Well, some people must have done it, or otherwise the price quotation could not have arisen - commodity markets (just like stock markets or forex markets) quote as prices simply the last price at which transactions in the respective traded good were conducted by market participants. So even if the period we’re looking at is just two days, the number of people who bought gold during that period is larger than zero. I agree this is pedantic, but I wanted to add some variety to the constant challenges on the obvious weakness of your point - namely, that the 1980 example as such is totally immaterial, it’s just an example for the existing (both theoretically and practically) possibility of gold prices rising and changing.

Would you be so kind to give me an answer to my posts #129 and #134? I would really like to hear what you have to say about it.

(Another weakness in your argument in the post I cited is a recurrent theme in this thread as well, btw: You keep making quantitative statements - such as “nobody actually bought gold during those two days in 1980” - without backing them up with any source whatsoever. You just present claims and statements, that’s it. Nobody can be sure you’re not just making up your statements out of thin air - and in fact, I suppose that’s what most people here beside you started thinking quite a while ago.)

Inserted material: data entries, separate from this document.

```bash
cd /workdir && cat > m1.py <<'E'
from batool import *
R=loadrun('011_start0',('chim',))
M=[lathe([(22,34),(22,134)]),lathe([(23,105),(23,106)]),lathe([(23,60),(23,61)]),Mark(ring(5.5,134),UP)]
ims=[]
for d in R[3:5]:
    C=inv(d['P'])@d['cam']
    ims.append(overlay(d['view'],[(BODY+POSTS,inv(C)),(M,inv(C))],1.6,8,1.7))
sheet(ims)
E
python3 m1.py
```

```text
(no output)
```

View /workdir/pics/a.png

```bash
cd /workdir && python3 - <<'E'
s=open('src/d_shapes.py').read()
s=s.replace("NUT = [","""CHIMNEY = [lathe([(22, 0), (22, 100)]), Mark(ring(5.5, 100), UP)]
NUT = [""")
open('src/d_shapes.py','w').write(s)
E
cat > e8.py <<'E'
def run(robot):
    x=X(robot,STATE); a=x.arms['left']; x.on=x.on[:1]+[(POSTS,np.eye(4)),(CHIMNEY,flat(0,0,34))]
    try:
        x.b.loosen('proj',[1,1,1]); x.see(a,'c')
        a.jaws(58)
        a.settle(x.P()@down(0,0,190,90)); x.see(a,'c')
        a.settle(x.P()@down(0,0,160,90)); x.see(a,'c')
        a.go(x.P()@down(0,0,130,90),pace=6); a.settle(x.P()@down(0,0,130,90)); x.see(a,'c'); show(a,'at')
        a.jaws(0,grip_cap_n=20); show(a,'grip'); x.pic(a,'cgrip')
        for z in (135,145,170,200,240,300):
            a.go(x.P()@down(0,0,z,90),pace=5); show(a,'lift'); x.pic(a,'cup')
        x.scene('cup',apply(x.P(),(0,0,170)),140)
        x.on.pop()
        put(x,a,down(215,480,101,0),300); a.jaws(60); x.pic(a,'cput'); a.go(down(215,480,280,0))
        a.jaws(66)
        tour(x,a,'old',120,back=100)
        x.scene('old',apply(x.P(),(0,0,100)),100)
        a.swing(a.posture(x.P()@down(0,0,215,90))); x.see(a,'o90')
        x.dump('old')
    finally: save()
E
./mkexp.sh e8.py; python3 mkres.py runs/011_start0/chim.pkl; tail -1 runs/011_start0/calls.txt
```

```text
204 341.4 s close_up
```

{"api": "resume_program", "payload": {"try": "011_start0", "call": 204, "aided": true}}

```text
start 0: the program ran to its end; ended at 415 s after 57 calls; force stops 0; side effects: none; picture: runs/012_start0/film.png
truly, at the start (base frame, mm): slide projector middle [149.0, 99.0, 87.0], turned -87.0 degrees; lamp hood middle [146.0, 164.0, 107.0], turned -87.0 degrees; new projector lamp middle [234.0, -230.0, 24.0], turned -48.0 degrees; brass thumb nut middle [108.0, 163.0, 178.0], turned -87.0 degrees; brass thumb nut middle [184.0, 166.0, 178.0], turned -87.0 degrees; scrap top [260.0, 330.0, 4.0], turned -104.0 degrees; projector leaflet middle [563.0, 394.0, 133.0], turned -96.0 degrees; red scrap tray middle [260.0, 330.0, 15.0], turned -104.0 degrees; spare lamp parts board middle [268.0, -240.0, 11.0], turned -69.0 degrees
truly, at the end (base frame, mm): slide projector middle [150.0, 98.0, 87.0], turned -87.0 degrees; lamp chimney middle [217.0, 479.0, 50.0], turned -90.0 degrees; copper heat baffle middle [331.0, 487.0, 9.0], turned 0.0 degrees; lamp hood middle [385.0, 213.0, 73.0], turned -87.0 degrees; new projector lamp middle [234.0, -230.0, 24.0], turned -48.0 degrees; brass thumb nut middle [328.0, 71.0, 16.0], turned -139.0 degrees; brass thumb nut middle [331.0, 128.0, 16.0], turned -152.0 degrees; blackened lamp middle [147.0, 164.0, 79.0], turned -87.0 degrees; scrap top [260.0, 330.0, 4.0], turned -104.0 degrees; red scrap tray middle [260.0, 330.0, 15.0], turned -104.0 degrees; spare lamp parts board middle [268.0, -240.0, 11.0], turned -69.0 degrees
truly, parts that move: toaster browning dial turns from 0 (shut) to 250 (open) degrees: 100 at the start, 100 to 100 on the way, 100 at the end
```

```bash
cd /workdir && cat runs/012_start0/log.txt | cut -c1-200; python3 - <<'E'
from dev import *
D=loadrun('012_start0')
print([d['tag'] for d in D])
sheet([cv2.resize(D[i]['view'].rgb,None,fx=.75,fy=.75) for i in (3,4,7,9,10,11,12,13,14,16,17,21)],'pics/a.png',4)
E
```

So? Anything can be stolen.

Boo. Sorry.

On the contrary, it is up to YOU to find SOMEBODY who never bought gold before nor since, but who DID buy gold, ONLY, on those 2 days in January of 1980.

What I said is more akin to saying nobody has been thru the Black Hole of another galaxy and came back. It does not exist. Therefore, it is up to YOU to find, identify, and prove that somebody, anybody, from earth went thru a Black Hole and came back just in time to buy gold for the first and last time back on January 21, 1980.

Finally, quit trying to hijack the thread, and get back on the subject or start a different topic. Anyone who wants to post to this topic, should have sense enough to know that prices of EVERYTHING can fluctuate in terms of different currencies. The OP was not asking where to put a billion dollars where there will not be any daily price FLUCUATION in terms of the Euro, dollar, or beaded shells.

If you want to talk about publicly traded companies going bankrupt, about stocks becoming worthless, currencies becoming worthless, governments defaulting on its bonds, then ok, but whether or not the Dow went up or down 20 points yesterday, or if the daily price of gold is up or down in terms of Rubles is off the subject.

Perhaps more relevent than the price of gold in dollars (since the whole point of the debate is abandoning dollars for gold) would be the worth of gold against a price index for various goods- food, fuel, etc. In particular I remember reading a claim that despite the skyrocketing price (in dollars) of both gold and petroleum, the amount of gold necessary to buy a barrel of crude oil has remained remarkably consistant for decades. True or false?